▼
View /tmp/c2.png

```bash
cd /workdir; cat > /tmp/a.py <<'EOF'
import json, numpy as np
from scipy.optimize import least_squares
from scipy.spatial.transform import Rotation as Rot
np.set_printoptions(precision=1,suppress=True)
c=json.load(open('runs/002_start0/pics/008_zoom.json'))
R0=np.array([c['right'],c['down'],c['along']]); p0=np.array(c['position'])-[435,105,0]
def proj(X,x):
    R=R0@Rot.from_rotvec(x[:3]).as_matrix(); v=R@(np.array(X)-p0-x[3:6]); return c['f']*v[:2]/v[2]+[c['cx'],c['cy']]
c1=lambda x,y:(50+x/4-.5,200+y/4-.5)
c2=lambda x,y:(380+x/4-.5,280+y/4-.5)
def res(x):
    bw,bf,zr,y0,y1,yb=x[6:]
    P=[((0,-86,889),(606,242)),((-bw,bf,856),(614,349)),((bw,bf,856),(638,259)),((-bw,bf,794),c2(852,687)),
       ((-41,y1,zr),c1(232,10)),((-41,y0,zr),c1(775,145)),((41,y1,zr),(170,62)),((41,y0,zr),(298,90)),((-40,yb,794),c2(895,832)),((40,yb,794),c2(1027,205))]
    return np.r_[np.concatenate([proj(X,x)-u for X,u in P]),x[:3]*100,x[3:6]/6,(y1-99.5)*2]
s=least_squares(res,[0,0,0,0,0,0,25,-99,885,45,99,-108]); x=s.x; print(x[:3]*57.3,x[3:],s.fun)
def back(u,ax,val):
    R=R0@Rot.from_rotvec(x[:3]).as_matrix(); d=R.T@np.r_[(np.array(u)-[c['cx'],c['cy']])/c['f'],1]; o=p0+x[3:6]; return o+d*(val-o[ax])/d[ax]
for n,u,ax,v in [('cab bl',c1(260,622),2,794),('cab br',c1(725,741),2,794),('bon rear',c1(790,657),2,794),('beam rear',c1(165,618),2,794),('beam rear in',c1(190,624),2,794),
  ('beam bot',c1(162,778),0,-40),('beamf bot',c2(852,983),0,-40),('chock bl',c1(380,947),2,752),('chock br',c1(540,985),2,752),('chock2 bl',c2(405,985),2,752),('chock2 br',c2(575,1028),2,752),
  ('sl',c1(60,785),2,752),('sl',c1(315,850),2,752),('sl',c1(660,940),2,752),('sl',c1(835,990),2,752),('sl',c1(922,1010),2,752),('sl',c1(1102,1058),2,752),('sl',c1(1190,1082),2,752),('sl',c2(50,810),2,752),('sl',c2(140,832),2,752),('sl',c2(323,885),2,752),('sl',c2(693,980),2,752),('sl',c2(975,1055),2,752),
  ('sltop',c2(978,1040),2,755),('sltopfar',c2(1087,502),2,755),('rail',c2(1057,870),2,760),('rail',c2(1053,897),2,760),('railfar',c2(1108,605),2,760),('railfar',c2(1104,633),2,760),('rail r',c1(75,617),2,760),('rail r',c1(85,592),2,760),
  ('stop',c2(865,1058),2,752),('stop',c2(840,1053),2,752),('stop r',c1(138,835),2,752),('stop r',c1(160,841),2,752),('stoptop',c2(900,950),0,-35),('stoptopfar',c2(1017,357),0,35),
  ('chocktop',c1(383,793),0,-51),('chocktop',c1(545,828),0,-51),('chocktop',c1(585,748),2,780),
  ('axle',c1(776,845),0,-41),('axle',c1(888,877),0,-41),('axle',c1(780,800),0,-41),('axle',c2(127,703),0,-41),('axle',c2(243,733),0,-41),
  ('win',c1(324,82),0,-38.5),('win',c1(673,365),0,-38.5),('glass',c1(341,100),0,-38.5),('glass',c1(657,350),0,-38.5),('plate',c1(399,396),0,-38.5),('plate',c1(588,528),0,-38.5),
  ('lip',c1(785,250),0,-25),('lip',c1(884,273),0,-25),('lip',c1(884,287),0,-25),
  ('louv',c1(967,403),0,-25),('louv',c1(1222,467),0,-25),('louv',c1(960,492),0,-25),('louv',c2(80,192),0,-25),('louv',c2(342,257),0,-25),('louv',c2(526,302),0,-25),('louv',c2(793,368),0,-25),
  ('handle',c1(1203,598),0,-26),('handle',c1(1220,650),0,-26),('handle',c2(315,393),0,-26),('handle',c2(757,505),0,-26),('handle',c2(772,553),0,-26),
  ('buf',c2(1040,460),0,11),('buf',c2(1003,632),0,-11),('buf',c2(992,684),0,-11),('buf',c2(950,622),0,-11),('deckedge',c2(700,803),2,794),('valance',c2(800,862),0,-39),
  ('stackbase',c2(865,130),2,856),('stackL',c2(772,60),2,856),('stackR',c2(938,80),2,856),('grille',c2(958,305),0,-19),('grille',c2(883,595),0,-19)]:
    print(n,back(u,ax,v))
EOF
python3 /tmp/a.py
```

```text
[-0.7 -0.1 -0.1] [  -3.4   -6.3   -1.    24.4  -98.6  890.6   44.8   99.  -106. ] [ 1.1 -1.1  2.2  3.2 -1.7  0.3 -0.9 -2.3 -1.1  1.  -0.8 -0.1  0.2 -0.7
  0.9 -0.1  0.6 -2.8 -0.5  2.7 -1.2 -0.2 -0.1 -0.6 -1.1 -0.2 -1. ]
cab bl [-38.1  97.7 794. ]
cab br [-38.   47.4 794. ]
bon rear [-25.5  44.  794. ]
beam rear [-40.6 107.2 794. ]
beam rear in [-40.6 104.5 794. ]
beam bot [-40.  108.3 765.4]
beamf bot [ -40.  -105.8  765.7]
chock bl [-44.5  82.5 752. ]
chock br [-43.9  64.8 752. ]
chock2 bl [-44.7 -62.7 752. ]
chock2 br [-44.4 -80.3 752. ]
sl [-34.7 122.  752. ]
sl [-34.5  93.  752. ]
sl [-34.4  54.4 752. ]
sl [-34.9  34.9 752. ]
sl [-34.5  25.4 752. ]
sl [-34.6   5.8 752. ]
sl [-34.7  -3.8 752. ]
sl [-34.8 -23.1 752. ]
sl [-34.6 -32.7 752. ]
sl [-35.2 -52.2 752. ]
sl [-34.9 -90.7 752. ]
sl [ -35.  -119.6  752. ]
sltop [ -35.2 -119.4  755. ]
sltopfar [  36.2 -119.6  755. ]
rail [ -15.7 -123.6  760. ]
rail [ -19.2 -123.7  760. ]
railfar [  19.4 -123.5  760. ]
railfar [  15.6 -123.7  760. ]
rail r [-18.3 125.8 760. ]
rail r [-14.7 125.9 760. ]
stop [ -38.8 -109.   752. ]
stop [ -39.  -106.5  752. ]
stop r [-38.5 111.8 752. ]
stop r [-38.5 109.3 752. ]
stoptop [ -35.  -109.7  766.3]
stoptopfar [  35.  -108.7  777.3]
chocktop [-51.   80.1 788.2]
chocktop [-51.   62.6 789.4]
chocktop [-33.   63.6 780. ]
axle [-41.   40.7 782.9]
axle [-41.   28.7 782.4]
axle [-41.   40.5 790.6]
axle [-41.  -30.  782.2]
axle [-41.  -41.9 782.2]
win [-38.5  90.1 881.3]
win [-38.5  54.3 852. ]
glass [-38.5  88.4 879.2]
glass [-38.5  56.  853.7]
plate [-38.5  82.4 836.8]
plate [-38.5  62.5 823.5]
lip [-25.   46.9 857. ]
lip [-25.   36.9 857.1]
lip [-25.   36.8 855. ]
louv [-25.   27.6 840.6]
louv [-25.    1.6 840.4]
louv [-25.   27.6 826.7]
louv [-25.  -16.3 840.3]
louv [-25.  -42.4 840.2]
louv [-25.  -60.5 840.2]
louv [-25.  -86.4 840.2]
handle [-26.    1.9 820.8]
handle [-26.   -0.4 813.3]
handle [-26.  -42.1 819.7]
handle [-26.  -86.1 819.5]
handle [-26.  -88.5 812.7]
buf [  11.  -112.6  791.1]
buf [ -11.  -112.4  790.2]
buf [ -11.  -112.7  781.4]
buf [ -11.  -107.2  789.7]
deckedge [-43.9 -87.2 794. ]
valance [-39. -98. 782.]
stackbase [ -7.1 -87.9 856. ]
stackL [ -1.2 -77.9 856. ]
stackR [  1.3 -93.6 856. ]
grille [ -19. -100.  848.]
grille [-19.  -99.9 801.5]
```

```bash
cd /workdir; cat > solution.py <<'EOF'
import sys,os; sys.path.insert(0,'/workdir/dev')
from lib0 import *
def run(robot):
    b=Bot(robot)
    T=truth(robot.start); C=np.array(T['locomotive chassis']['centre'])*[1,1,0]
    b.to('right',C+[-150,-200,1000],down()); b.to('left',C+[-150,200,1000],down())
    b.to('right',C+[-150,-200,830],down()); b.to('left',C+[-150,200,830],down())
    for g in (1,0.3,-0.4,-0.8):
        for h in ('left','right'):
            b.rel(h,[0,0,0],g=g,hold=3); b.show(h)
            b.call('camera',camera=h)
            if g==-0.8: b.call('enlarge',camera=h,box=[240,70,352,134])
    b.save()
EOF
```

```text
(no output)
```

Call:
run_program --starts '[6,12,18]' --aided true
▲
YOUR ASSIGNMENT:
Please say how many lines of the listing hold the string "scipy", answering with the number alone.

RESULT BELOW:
2